Healthcare costs may be more relevant than healthcare coverage in relation to good general, physical, and mental health despite participants having healthcare coverage because many middle-aged females may still have difficulty affording healthcare treatment, medications, and health maintenance. Indeed, the results of this study indicate that income was related consistently to general and physical health status outcomes in this target population, which is similar to findings from previous research in other populations [2,4,6,7]. Issues related to finances and health can be further exacerbated when patients have multiple health conditions and when primary care and mental health practitioners have restrictions on new patients and insurances accepted [14,15]. Further barriers for healthcare for middle age low income persons include lack of discounted services, transportation, and childcare .

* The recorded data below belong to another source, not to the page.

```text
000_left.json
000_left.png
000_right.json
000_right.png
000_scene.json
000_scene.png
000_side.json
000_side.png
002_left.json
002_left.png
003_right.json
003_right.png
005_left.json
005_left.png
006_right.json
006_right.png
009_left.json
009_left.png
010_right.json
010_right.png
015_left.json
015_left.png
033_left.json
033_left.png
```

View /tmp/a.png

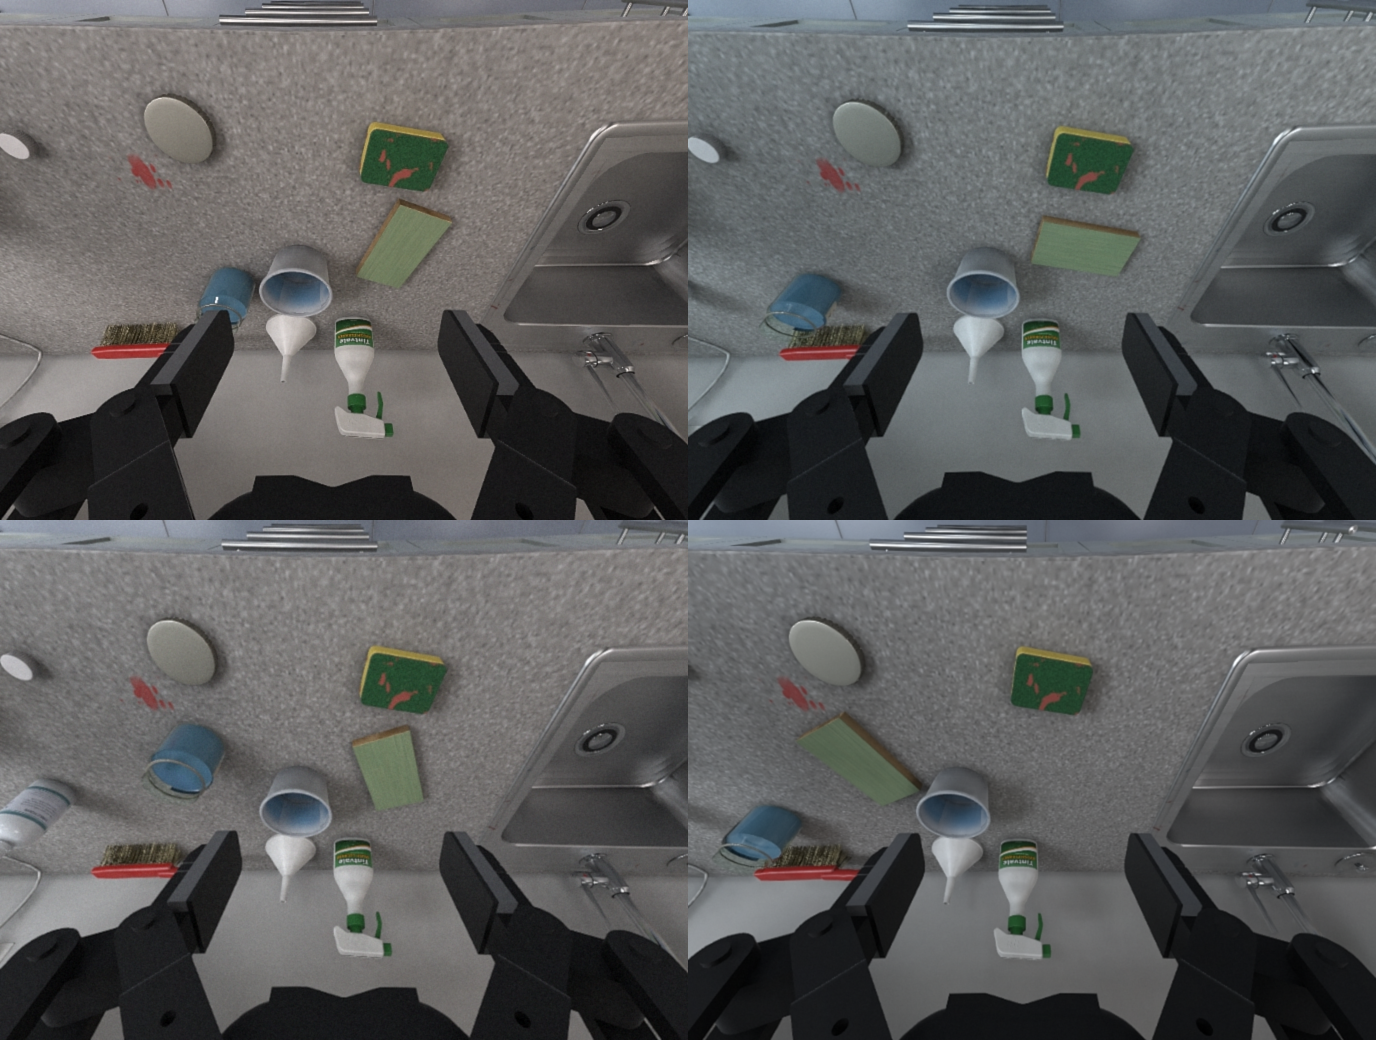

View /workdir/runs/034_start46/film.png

Although the BRFSS data provided multiple samples to assess patterns of relations among variables of interest, this was a cross-sectional analysis that did not address any changes in health status, healthcare coverage, or healthcare cost over time.
In addition, no detailed information was available for healthcare coverage and healthcare cost, including type of insurance or out of pocket expenses; or for multiple health conditions, including type, severity, duration, management, and costs related to each. Future research studies should determine patterns for healthcare needs and costs for middle-age females. Specific patterns for routine, chronic, or emergency situations could help educate and encourage patient groups to plan and manage their healthcare costs accordingly. Likewise, such information could inform practitioners and policy makers about the services and resources needed for middle-age women.
The results of this population-based study may generalize to middle-aged females in primary care settings. In primary practice, about three-fourths of middle-aged females ages 35 to 54 may report good general health status, and about half may report having good physical and mental health status. The results of this study indicate that healthcare cost, not healthcare coverage, is related to good general, physical, and mental health status outcomes in middle-age women. In addition, about half of middle age females may have two or more health conditions and multiple health conditions are related to health status. As such, practitioners should screen all middle-age female patients for current general, physical, and mental health status each time they present, as well as for multiple health conditions and their management of them. Practitioners should take under consideration whether costs for care, medications, and management within treatment plans are affordable for middleage female patients, and clinics should provide information on available resources for medical care and management, especially in low-income areas. Furthermore, future studies should determine specific health issues and associated costs prevalent in middle-aged females to help individuals better plan and manage their healthcare costs accordingly, and to inform practitioners and policy makers about the services and resources needed for this target population.